Óscar Wilde se convirtió en la última musa de Carlota Barrera. La diseñadora creó toda una historia en torno al autor, que se desarrollaba no solo a través de las prendas, sino también en un diario de viaje que acompañaba la colección. En su centro había un protagonista al estilo Dorian Gray que nos llevaba por un viaje vívido: de noche, salía con una camisa impecablemente planchada y un esmoquin perfectamente cortado, su elegancia prístina desvaneciéndose lentamente con el paso de las horas, con las mangas remangadas y los cuellos desabrochados.

"Se trata del viaje de las prendas, cómo cambian junto a él durante la noche", explicó Barrera.
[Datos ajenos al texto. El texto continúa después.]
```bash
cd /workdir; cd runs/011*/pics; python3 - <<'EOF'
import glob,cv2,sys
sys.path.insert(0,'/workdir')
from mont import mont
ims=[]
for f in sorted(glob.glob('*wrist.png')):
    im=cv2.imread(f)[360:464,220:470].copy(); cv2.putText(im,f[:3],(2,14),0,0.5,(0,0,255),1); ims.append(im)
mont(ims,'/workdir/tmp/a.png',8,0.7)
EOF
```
Entretejida en esta transformación había una reflexión sobre la masculinidad, la feminidad y el imparable fluir del tiempo.

En esencia, las piezas mostraban cómo la ropa evoluciona con nosotros. "Quiero crear colecciones con vida propia, porque la vida se revela en los detalles más pequeños", dijo Barrera. Es una idea que la marca ha explorado a lo largo de varias temporadas. A primera vista, las prendas podrían parecer rotas o desgastadas, pero una mirada más cercana revela una precisión meticulosa en su confección. "Ese es el lado lúdico y punk", añadió. "Puede parecer que todo está destrozado, pero cada detalle es intencional".

La dualidad es central en la visión de Barrera: un equilibrio entre conocer las reglas de la sastrería y saber cuándo romperlas. "Hay una frase que resume la colección", señaló. "'Antes del comienzo de la gran brillantez, debe haber caos'". Y fiel a eso, nada era exactamente lo que parecía: cuellos dobles inesperados, fajas que se convertían en cinturones, gemelos con motivos de ballena, camisas a punto de deslizarse y chaquetas usadas al revés para mostrar sus forros. Era una colección donde las prendas se entrelazaban, cada una con un giro sutil y rebelde.